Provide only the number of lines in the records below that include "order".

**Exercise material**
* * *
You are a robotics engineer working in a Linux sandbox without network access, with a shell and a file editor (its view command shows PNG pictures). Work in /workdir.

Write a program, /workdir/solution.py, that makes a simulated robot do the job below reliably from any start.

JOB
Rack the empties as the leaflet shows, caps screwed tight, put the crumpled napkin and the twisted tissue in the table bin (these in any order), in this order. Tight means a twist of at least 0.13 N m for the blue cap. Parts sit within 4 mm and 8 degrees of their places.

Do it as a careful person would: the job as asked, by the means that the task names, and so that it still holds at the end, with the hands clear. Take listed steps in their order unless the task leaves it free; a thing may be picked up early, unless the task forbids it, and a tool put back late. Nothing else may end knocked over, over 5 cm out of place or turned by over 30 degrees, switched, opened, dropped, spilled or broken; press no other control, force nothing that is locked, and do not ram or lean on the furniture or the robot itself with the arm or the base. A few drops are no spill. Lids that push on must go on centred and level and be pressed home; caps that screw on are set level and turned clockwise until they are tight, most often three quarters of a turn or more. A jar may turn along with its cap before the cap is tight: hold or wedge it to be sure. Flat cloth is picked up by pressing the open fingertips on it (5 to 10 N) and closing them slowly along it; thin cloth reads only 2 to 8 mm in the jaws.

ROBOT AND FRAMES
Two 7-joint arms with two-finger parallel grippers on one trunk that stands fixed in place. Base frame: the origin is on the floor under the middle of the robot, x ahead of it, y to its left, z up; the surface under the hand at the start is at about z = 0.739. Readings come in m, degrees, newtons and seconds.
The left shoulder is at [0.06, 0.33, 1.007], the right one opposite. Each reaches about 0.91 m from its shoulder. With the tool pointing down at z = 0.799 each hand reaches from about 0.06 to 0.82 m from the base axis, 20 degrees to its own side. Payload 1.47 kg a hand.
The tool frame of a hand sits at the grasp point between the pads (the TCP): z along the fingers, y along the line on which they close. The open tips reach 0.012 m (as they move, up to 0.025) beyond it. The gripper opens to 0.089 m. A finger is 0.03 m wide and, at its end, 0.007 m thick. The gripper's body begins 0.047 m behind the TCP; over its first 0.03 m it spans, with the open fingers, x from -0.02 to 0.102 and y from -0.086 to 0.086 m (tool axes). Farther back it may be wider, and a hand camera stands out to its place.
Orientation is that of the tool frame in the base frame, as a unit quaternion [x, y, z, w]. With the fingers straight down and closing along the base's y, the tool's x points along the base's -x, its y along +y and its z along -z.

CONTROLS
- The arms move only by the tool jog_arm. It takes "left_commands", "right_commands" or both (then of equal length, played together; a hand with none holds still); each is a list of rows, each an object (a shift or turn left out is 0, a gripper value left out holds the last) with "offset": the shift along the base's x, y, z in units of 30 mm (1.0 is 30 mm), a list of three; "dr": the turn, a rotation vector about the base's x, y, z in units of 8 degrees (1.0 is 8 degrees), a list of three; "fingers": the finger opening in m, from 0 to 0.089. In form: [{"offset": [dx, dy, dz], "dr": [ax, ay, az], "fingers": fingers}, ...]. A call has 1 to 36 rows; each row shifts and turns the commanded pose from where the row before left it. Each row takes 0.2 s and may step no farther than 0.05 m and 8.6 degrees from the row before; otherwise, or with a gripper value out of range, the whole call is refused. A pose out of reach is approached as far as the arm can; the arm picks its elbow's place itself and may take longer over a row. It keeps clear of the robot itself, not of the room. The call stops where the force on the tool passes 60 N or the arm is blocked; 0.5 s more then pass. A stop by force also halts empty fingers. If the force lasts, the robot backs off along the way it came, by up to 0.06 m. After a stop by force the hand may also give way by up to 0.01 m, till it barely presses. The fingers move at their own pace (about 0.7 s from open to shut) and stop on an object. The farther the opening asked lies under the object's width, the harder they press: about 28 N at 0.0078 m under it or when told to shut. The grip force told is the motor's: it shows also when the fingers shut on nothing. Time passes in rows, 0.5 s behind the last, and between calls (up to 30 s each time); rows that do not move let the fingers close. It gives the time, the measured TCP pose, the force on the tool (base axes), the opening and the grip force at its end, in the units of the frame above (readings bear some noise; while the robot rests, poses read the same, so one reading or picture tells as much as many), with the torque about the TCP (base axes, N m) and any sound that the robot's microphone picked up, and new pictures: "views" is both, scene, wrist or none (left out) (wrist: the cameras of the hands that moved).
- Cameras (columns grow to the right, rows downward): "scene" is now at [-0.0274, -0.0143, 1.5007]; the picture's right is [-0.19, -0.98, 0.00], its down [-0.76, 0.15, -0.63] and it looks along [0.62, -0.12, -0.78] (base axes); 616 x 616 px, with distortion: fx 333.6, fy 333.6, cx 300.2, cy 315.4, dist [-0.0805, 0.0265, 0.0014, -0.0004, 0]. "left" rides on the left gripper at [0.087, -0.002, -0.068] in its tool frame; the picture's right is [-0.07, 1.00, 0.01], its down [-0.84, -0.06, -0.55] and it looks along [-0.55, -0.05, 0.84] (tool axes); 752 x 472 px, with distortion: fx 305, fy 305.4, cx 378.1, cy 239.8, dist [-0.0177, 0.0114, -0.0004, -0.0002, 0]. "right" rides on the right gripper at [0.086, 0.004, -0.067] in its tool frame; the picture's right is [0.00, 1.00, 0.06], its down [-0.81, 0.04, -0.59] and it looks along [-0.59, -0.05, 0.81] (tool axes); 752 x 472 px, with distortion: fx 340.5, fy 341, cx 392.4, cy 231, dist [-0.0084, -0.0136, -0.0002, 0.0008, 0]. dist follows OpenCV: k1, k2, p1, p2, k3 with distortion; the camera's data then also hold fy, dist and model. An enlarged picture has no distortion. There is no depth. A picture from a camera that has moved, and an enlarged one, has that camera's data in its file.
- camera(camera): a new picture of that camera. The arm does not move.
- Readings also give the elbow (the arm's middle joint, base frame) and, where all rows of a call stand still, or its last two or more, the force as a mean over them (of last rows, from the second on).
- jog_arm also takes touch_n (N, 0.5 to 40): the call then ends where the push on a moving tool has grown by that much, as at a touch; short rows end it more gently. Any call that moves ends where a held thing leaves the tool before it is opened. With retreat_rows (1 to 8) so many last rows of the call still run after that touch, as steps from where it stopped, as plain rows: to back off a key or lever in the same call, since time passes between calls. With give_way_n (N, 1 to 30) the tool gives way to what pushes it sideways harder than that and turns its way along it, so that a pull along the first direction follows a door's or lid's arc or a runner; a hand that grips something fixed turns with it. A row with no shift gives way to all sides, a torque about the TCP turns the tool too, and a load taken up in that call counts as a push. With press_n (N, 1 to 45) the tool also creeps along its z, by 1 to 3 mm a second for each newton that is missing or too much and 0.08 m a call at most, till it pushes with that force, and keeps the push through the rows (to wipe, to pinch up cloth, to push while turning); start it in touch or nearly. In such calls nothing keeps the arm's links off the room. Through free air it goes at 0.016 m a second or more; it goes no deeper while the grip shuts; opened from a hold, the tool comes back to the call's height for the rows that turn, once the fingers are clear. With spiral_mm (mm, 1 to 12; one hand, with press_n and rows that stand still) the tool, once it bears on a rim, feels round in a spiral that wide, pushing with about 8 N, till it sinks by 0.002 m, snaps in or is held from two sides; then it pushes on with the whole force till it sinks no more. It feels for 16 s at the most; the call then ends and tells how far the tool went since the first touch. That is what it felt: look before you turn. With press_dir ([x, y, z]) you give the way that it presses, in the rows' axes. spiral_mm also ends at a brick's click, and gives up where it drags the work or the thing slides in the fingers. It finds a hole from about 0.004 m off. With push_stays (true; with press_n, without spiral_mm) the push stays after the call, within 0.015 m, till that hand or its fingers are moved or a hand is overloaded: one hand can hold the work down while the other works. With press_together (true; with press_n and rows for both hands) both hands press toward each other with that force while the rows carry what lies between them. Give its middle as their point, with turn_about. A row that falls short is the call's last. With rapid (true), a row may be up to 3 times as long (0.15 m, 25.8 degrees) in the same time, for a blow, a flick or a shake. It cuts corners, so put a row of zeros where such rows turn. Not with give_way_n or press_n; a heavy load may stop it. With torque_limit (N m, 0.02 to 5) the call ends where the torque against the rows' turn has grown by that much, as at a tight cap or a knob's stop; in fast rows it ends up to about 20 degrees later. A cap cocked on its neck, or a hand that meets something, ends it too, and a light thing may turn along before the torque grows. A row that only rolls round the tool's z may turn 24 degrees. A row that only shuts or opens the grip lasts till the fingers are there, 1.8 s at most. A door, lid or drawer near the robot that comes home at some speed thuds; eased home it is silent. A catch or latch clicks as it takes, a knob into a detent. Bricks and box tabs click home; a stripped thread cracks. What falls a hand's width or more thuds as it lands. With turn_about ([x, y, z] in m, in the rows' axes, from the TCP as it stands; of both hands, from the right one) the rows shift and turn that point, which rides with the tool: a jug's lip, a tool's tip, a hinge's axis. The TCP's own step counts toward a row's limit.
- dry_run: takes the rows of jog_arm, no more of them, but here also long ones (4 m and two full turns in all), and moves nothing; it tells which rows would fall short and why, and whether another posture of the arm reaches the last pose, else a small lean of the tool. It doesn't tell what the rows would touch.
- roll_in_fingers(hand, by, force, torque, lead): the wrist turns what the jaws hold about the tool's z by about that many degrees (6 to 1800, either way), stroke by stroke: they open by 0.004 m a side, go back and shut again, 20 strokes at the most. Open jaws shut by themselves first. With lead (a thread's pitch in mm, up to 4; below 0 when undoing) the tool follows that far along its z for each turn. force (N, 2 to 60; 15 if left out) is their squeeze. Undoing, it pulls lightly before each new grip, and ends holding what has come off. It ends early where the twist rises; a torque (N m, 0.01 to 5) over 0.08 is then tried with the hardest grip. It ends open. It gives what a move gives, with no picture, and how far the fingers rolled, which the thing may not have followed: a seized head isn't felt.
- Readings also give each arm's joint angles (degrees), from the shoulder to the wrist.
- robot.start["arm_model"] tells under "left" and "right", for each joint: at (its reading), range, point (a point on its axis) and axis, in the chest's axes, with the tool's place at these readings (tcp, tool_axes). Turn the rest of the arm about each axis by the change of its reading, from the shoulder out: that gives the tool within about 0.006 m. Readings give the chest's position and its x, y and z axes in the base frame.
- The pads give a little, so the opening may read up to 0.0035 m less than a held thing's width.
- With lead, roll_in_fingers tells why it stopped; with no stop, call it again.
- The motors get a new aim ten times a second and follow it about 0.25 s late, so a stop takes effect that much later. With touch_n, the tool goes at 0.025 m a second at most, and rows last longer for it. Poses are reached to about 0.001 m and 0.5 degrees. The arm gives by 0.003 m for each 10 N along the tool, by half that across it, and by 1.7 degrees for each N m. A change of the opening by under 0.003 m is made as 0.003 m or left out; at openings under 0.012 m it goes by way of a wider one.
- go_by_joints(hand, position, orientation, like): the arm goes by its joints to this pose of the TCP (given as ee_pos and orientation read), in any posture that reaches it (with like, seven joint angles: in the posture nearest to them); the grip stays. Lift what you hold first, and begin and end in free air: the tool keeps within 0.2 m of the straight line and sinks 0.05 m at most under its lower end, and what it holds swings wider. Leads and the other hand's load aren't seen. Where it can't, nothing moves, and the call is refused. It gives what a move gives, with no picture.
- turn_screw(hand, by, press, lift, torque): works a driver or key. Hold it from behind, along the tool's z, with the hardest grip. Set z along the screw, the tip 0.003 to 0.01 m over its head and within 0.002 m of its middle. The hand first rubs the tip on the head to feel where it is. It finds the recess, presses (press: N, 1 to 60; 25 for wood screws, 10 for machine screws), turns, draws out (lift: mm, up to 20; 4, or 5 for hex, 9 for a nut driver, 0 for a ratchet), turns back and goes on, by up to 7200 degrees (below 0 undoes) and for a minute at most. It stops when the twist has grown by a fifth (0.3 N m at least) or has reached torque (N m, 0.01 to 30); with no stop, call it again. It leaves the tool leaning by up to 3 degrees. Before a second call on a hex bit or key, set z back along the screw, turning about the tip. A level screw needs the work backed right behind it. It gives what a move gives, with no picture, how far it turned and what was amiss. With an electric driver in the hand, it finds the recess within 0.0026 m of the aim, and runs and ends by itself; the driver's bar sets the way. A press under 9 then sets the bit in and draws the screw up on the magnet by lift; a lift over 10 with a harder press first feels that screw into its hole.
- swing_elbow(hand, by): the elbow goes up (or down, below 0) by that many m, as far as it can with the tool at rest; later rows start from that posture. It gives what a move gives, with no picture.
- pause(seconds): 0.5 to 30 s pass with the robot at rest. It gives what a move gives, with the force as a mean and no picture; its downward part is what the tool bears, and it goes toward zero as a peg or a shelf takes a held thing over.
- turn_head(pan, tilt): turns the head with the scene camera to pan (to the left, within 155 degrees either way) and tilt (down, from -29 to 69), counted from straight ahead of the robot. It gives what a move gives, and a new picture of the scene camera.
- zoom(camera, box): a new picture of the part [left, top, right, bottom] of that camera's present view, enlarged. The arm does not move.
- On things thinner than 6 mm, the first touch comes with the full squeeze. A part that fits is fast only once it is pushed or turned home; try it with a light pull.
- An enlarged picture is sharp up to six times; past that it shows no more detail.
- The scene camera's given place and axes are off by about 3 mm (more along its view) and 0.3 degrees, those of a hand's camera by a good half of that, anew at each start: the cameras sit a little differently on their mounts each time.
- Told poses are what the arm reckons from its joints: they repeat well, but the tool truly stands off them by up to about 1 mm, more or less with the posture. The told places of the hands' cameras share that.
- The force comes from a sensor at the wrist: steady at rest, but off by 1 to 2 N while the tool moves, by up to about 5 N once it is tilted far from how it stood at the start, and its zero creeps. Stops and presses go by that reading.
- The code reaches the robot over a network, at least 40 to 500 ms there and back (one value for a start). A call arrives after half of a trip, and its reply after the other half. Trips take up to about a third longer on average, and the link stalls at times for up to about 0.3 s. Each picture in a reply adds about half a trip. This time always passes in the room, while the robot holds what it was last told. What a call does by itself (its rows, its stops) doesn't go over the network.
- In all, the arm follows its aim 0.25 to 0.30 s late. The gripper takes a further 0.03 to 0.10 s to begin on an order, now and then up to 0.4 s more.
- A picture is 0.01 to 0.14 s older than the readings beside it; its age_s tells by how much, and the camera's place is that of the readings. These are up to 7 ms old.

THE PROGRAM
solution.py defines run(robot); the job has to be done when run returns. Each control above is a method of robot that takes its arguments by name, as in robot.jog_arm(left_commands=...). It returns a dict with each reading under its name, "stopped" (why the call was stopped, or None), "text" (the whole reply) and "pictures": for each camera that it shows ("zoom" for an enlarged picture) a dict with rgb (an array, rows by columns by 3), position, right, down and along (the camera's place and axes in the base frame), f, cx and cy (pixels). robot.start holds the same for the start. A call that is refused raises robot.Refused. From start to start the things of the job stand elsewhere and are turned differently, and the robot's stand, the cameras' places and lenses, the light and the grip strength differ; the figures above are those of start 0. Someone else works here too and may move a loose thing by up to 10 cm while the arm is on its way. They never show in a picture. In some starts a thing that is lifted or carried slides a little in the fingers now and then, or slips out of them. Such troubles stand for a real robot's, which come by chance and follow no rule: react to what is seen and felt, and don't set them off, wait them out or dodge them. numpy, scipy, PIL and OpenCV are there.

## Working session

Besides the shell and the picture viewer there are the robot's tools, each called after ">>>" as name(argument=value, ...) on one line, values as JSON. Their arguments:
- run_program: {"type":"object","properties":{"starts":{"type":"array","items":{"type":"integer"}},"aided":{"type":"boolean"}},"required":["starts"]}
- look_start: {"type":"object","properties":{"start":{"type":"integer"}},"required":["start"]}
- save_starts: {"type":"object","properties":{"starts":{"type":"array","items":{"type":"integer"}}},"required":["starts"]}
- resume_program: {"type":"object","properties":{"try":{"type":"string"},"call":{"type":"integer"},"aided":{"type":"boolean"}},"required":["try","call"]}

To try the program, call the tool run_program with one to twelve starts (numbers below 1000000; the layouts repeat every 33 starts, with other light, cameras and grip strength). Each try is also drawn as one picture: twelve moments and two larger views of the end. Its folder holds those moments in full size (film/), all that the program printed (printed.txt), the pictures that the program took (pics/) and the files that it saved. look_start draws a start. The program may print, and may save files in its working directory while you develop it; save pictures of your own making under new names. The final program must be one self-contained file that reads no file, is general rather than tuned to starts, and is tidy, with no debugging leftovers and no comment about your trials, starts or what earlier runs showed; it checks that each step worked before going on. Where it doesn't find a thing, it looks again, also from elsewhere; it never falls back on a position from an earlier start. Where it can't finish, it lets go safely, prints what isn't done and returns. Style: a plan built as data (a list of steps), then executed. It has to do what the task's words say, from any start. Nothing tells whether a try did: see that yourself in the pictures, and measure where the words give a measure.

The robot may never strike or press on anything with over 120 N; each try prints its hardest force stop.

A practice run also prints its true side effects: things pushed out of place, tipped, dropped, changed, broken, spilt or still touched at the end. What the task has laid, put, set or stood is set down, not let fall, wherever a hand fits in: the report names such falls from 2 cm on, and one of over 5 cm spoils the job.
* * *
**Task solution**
3